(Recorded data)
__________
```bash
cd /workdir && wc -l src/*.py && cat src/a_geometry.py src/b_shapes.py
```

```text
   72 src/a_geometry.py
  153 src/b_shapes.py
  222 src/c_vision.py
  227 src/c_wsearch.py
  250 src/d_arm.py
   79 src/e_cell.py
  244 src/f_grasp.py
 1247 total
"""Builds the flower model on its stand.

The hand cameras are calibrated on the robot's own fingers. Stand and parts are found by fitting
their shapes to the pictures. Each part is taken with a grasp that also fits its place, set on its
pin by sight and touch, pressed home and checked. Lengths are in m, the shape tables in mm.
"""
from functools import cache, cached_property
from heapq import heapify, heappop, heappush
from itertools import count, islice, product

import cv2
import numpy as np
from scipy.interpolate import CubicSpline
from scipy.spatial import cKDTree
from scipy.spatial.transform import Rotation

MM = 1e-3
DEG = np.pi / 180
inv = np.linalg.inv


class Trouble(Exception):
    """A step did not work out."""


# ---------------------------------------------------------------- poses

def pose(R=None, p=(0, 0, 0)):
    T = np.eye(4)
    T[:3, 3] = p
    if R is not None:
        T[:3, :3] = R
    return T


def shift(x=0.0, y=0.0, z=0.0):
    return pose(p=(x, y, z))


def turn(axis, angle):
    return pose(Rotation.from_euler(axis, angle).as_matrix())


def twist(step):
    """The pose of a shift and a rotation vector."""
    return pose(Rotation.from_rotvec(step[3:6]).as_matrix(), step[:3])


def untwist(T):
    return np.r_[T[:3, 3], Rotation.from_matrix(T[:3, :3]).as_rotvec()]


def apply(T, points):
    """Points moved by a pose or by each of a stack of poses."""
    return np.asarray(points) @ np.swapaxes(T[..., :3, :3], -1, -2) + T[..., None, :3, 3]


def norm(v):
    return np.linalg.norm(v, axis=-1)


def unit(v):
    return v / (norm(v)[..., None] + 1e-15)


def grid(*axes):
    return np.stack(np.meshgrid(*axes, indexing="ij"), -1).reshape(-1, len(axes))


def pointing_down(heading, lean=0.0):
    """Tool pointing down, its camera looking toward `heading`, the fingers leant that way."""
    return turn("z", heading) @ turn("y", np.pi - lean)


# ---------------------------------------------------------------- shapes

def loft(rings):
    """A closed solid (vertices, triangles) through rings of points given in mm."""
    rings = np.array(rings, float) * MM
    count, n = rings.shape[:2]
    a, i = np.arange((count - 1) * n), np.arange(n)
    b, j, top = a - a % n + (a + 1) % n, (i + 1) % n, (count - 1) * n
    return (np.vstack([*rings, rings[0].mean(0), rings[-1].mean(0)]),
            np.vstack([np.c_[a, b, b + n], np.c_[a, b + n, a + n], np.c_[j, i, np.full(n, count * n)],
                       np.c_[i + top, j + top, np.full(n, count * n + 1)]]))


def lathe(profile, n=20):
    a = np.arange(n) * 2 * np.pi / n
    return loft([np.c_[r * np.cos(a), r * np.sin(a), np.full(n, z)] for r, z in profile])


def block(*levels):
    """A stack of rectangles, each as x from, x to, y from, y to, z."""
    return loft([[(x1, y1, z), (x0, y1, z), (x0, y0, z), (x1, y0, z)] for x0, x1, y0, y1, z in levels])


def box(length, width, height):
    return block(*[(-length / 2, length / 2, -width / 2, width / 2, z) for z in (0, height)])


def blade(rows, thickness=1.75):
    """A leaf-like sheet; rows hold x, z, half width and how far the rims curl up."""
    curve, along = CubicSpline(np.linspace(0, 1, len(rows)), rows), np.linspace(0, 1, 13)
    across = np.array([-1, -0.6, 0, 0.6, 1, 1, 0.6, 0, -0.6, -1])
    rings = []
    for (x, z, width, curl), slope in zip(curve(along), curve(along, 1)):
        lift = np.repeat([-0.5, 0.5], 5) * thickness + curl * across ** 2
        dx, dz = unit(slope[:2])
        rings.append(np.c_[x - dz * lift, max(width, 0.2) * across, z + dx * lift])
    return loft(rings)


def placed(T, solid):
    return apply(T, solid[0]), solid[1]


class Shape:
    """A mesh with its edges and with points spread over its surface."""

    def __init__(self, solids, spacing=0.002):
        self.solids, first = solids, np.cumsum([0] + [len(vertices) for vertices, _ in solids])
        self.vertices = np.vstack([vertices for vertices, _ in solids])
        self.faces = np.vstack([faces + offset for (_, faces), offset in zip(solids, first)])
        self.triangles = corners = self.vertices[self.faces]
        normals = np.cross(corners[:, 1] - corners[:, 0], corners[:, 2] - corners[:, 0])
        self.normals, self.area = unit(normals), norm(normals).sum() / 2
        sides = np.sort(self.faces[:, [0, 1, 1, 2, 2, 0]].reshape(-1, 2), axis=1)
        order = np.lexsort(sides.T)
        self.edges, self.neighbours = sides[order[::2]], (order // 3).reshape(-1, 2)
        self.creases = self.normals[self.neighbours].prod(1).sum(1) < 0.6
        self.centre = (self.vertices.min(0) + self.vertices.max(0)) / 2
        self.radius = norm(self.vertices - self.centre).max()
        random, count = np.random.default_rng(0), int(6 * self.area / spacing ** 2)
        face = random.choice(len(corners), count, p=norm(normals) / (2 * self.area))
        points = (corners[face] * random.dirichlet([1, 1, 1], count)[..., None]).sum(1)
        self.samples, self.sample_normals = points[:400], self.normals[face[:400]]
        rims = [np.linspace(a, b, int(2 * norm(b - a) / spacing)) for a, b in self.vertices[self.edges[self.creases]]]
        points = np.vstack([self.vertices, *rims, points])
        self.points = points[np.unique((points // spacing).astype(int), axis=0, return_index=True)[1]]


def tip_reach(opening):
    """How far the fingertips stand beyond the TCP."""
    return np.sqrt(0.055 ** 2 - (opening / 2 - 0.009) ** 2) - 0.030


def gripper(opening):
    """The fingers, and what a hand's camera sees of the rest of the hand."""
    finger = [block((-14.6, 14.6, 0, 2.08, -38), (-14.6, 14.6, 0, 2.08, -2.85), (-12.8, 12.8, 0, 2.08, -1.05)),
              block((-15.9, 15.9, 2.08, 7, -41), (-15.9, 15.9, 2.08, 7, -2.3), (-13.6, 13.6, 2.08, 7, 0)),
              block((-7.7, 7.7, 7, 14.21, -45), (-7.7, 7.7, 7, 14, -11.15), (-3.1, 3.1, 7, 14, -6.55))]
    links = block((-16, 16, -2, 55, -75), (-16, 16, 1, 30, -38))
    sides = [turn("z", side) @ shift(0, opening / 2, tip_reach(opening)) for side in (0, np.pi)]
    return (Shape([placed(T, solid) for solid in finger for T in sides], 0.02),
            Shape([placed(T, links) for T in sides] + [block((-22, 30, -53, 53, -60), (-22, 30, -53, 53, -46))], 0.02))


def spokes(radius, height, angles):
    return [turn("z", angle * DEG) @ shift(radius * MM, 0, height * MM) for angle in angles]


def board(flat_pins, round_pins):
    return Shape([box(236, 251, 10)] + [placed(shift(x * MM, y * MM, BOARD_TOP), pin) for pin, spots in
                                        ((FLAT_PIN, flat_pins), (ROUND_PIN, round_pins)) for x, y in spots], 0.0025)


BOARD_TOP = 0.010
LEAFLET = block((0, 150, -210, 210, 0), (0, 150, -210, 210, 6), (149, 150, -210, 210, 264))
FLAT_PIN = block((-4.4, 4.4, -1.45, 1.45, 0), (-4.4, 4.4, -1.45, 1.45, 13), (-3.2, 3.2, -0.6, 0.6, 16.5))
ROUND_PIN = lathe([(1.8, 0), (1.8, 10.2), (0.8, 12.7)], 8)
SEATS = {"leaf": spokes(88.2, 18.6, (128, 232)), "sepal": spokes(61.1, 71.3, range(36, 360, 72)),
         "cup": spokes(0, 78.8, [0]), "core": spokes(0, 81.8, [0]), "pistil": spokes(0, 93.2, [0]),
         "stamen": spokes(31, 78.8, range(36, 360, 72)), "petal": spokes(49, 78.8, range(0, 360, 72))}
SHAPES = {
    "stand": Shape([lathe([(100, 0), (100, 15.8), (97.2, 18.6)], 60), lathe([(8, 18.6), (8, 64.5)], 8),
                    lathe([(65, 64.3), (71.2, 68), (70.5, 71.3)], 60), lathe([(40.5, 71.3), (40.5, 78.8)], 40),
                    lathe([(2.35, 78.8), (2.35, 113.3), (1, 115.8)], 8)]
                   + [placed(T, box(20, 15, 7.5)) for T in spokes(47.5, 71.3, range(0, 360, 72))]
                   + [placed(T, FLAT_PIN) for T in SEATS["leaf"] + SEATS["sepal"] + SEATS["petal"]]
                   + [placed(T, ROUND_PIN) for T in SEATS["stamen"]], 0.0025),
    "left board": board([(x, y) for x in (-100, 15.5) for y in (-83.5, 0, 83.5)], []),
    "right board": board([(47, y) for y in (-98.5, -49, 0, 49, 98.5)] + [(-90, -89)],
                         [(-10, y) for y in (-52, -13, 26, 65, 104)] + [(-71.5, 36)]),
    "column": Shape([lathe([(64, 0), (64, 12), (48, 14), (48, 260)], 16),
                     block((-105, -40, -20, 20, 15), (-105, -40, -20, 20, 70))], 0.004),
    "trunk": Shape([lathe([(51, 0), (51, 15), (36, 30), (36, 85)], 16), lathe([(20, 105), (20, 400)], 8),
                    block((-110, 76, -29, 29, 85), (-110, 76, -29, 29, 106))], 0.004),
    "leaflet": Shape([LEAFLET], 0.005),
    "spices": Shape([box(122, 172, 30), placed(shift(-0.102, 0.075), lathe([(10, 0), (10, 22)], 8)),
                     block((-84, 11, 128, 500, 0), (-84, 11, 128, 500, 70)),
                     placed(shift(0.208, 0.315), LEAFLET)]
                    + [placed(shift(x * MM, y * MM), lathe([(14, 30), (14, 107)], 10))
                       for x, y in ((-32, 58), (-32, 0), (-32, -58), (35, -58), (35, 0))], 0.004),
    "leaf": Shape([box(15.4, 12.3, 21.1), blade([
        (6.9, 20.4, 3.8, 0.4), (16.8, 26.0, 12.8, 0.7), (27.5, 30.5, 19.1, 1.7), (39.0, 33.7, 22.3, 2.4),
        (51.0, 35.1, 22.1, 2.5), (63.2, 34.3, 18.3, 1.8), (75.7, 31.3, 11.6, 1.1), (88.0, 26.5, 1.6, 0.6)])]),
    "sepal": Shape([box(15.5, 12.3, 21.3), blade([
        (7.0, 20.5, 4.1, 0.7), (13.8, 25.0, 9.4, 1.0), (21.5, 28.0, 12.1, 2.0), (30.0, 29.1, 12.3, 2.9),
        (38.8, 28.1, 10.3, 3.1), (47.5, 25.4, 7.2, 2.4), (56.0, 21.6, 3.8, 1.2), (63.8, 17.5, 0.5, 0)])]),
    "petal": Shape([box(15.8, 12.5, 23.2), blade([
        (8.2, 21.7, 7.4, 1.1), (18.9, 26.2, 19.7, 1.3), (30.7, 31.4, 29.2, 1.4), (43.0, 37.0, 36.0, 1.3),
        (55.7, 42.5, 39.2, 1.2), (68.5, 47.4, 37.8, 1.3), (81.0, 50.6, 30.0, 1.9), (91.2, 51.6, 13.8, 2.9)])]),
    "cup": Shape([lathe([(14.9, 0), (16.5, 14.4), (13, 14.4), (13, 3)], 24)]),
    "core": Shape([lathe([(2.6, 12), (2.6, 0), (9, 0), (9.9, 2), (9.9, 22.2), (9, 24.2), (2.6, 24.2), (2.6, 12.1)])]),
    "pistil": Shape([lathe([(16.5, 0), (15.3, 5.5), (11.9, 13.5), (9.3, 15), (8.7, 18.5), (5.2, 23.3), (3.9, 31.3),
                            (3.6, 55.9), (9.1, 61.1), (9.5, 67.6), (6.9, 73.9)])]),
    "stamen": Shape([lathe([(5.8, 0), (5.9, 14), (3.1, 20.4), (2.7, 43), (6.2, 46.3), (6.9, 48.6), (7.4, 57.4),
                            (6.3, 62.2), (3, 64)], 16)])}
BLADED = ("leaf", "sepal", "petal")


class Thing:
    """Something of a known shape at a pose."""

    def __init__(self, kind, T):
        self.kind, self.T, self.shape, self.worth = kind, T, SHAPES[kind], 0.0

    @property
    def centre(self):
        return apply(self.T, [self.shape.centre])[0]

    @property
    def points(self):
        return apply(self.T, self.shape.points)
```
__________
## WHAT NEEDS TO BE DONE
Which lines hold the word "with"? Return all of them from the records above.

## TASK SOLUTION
their shapes to the pictures. Each part is taken with a grasp that also fits its place, set on its
    """A mesh with its edges and with points spread over its surface."""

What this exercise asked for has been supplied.